En una de las habitaciones está su cama con el espejo en el techo. Su madre lo mandó colocar después del accidente que Frida sufriera en el autobús, al regresar de la escuela. Durante la larga convalecencia que la mantuvo inmóvil por nueve meses y gracias al espejo donde se reflejaba y así Frida pudo retratarse.

Frida dejó escrito: “El hecho de haberme pintado dos veces, juzgo que no es sino la representación de soledad. Es decir, recurrí a mí misma buscando mi propia ayuda. Por esta razón las dos figuras se dan la mano. La diferencia en el estilo de los trajes creo que no tiene mayor importancia que la del color y la forma. El objeto más vivo del cuadro son los corazones que, unidos por arterias imaginarias, se vuelven uno solo. (…) creo que el objeto claro de esta pintura es la relación entre mi vida interna y Diego.

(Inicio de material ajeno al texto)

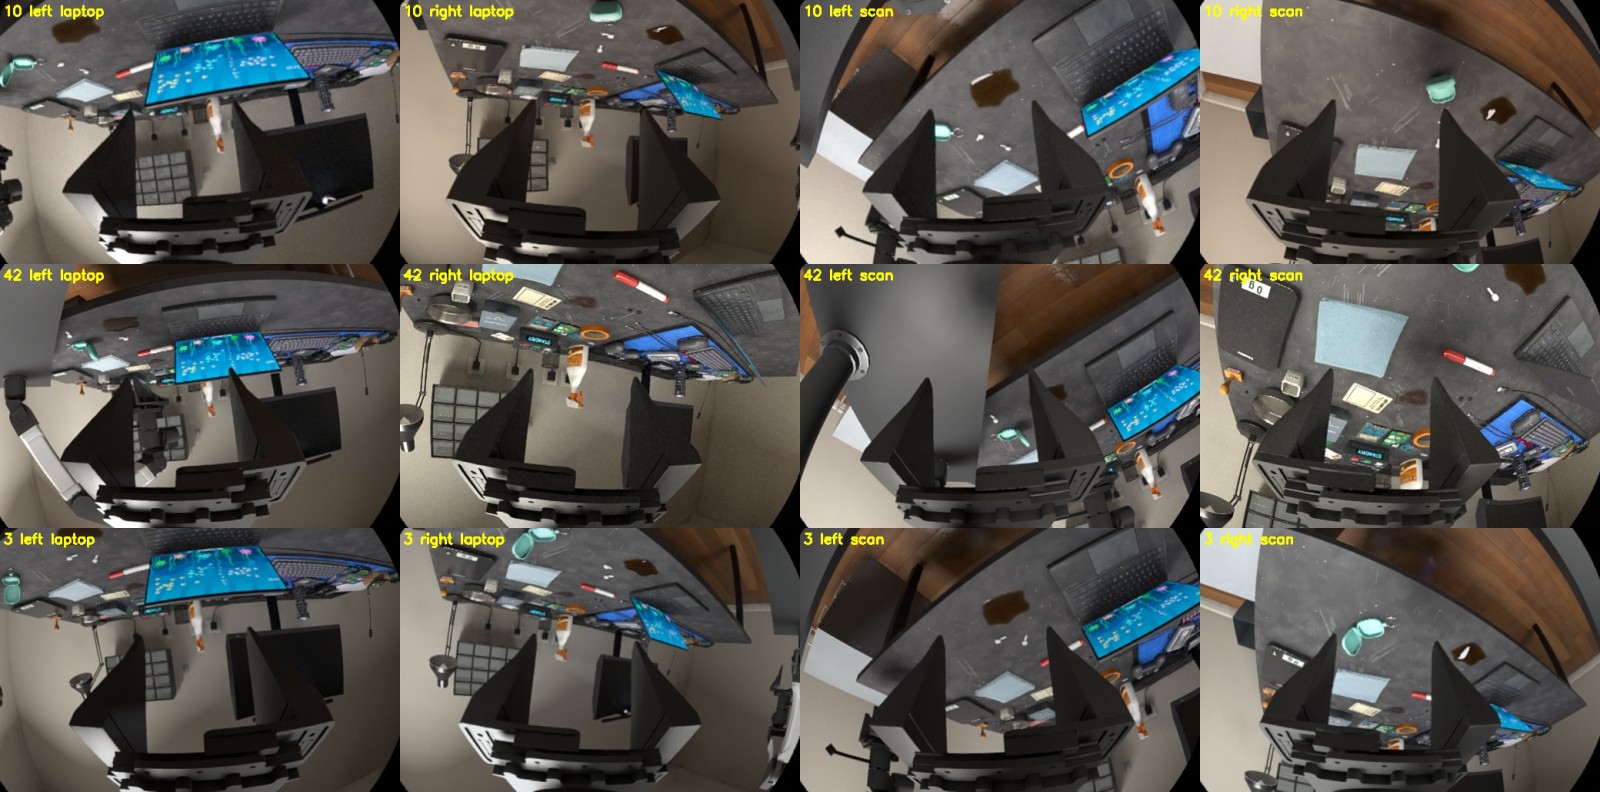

El deseo de externar con colores y formas lo que no podría con palabras, y también el placer magnífico de pintar por pintar (…)”

Se fue el amigo mejicano que les había entretenido con los detalles de una casa, mejor de lo que significa una casa … 

Recogieron los vasos y el viajero se detuvo frente a una silla rota.

Para unos viajeros hay casas azules, para otros sillas azules, sillas rotas que no dejan tocar, que no se reparan, que se sostienen por los pelos, como si siguiesen siendo sillas, sillas en las que uno no puede sentarse, sillas que permanecen como si fuesen de un museo, un museo de cicatrices sin cerrar, un museo de sillas azules.

Cuando llegó el final, ella, siempre ella, sólo ella, no podía moverse, se sentaba en el sofá amarillo y le veía escribir bajo el gran marco, su retrato vestida de malva.

Ella le hacía escuchar boleros. Todo era interminable, había mucho tiempo. Creían que había mucho tiempo y sólo escuchaban boleros. Sabían que no había mucho tiempo y sólo …, sólo escuchaban boleros.

Cuando llegó el día se apagaron los boleros. El bolero se transformó en … Sólo se tranquilizaba con aquellos coros antiguos.

En otro lugar, en otro tiempo, el viajero volvió a escuchar otro bolero en un pequeño bar. Tocaba un grupo que apenas cabía en una esquinita. El viajero miraba a las parejas que bailaban. 

El viajero cerró los ojos y viajó el día en que ella apareció con trenzas y un jersey blanco de cuello vuelto. 

El viajero siguió viajando solo por el tiempo hasta que supo que llegaría un día en el que podría reparar unas sillas azules que siempre serán azules, porque lo vivido nos acompaña siempre, pero con vida, como ella quería, no roto y abandonado, como esos museos que sólo saben de ayer.